I think she had more idea of how a honeymoon should be conducted than he had, because they were not seen again that night.
2
I was late for breakfast on the terrace, but I noticed that Stephen and Tony were lingering longer than usual. Perhaps they had decided at last that it was too cold for a bathe; I had the impression, however, that they were lying in wait. They had n
ever been so friendly to me before, and I wondered whether perhaps they regarded me as a kind of cover, with my distressingly normal appearance. My table for some reason that day had been shifted and was out of the sun, so Stephen suggested that I should join theirs: they would be off in a moment, after one more cup. . . . The contusion was much less noticeable today, but I think he had been applying powder.
‘You staying here long?’ I asked them, conscious of how clumsily I constructed a conversation compared with their easy prattle.

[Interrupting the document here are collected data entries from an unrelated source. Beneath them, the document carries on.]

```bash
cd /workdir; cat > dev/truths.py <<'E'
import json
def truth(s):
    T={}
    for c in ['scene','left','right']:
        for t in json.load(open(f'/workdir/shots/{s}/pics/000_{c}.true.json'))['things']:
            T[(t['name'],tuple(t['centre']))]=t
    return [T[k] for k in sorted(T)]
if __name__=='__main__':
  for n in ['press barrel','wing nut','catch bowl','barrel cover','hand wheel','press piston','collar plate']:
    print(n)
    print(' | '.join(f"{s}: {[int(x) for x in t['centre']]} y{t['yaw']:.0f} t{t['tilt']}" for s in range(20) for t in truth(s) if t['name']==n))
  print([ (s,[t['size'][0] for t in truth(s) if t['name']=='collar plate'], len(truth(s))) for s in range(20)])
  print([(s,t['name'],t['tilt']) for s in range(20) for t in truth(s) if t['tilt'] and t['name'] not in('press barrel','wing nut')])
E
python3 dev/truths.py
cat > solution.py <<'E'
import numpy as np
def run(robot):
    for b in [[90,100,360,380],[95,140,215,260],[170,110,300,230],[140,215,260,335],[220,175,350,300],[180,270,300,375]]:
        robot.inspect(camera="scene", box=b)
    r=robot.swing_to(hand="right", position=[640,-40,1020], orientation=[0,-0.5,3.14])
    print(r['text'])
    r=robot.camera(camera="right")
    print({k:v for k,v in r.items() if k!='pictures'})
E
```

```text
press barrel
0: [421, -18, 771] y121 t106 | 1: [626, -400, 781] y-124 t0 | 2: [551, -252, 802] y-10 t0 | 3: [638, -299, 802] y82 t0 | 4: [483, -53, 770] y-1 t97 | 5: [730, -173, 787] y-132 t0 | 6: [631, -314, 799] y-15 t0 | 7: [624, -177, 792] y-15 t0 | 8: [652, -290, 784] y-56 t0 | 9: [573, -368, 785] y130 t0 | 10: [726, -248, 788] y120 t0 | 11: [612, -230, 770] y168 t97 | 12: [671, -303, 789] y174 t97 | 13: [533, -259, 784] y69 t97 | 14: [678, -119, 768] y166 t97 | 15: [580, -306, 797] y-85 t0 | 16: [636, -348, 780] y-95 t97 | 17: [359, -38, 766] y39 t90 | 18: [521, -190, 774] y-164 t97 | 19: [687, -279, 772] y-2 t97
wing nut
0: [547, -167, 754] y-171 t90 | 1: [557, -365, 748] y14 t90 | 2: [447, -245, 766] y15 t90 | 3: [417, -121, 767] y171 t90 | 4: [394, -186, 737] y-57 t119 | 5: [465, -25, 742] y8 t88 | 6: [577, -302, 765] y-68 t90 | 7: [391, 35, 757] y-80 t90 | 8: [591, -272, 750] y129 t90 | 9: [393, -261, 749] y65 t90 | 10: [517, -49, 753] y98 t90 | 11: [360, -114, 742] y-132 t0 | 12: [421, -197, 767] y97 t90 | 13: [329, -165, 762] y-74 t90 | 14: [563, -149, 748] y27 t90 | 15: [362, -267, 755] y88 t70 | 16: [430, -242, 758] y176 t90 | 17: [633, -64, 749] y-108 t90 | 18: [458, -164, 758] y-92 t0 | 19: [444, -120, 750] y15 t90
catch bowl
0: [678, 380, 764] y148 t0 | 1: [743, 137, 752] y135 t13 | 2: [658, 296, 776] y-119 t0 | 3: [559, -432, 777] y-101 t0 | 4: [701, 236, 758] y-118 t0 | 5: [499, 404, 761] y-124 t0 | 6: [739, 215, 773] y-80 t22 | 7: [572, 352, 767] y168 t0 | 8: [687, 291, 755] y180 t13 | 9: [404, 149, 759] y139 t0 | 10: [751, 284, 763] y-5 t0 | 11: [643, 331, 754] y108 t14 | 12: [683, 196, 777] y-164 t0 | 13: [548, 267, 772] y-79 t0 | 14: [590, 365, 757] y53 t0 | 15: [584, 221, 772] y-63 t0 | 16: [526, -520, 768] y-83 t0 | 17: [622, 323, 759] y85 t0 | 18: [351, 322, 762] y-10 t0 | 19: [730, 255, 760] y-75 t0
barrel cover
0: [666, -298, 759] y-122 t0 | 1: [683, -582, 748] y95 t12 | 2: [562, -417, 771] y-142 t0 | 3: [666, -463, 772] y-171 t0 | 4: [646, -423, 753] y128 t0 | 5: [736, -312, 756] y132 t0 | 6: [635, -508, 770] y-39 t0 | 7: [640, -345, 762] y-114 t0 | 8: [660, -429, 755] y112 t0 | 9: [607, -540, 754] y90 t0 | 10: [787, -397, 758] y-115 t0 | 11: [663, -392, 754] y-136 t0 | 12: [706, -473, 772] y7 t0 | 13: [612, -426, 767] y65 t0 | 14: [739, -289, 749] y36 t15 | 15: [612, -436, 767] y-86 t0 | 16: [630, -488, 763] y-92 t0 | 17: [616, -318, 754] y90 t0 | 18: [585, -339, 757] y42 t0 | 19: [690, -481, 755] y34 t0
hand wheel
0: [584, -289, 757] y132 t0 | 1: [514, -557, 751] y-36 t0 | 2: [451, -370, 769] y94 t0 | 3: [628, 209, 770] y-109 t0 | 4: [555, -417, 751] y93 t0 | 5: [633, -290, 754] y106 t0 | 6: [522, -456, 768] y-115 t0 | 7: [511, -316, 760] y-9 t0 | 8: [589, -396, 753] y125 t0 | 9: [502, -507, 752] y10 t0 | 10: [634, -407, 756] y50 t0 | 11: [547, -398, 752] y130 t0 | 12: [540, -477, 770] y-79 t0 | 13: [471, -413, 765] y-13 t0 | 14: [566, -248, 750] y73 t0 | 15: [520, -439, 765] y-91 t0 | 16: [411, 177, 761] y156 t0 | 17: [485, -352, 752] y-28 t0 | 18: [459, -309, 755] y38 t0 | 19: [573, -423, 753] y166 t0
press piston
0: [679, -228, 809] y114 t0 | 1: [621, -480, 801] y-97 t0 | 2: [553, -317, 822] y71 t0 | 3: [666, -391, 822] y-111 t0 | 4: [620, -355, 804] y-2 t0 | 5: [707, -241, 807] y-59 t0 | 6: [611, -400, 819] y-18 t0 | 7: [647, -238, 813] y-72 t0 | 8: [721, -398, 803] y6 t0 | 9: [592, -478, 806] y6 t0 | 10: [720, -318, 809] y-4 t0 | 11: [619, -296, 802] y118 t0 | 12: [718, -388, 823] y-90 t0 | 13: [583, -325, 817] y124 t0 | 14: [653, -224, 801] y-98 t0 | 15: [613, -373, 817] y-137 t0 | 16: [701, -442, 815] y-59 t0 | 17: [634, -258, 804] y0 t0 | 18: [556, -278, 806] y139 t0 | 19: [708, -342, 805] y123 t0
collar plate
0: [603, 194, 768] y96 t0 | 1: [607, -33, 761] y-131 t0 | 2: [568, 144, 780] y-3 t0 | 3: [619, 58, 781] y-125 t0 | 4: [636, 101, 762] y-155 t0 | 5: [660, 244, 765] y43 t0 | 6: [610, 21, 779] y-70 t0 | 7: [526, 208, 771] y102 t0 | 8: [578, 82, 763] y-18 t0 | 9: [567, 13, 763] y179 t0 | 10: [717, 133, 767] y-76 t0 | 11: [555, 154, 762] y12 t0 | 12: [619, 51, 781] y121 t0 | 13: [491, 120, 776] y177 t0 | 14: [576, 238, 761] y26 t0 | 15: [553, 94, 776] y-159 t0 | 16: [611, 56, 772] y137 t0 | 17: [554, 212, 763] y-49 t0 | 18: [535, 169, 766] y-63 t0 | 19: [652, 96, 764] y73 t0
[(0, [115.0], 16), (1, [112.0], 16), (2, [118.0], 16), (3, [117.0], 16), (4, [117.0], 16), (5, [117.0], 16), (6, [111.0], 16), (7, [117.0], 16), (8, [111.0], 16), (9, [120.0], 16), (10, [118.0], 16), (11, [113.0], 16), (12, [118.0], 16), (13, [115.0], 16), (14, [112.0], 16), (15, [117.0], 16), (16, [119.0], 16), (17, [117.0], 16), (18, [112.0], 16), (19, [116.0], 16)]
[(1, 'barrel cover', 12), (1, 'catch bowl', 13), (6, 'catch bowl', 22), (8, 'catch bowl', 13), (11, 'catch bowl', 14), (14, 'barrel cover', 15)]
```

‘We had meant to leave tomorrow,’ Stephen said, ‘but last night we changed our minds.’
‘Last night?’
‘It was such a beautiful day, wasn’t it? “Oh”, I said to Tony, “surely we can leave poor dreary old London a little longer?” It has an awful staying power – like a railway sandwich.’
‘Are your clients so patient?’
‘My dear, the clients? You never in your life saw such atrocities as we get from Brompton Square and like venues. It’s always the same. People who pay others to decorate for them have ghastly taste themselves.’
‘You do the world a service then. Think what we might suffer without you. In Brompton Square.’
Tony giggled, ‘I don’t know how we’d stand it if we had not our private jokes. For example, in Mrs Clarenty’s case, we’ve installed what we call the Loo of Lucullus.’
‘She was enchanted,’ Stephen said.
‘The most obscene vegetable forms. It reminded me of a harvest festival.’
They suddenly became very silent and attentive, watching somebody over my shoulder. I looked back. It was Poopy, all by herself. She stood there, waiting for the boy to show her which table she could take, like a new girl at school who doesn’t know the rules. She even seemed to be wearing a school uniform: very tight trousers, slit at the ankle – but she hadn’t realized that the summer term was over. She had dressed up like that, I felt certain, so as not to be noticed, in order to hide herself, but there were only two other women on the terrace and they were both wearing sensible tweed skirts. She looked at them nostalgically as the waiter led her past our table to one nearer the sea. Her long legs moved awkwardly in the pants as though they felt exposed.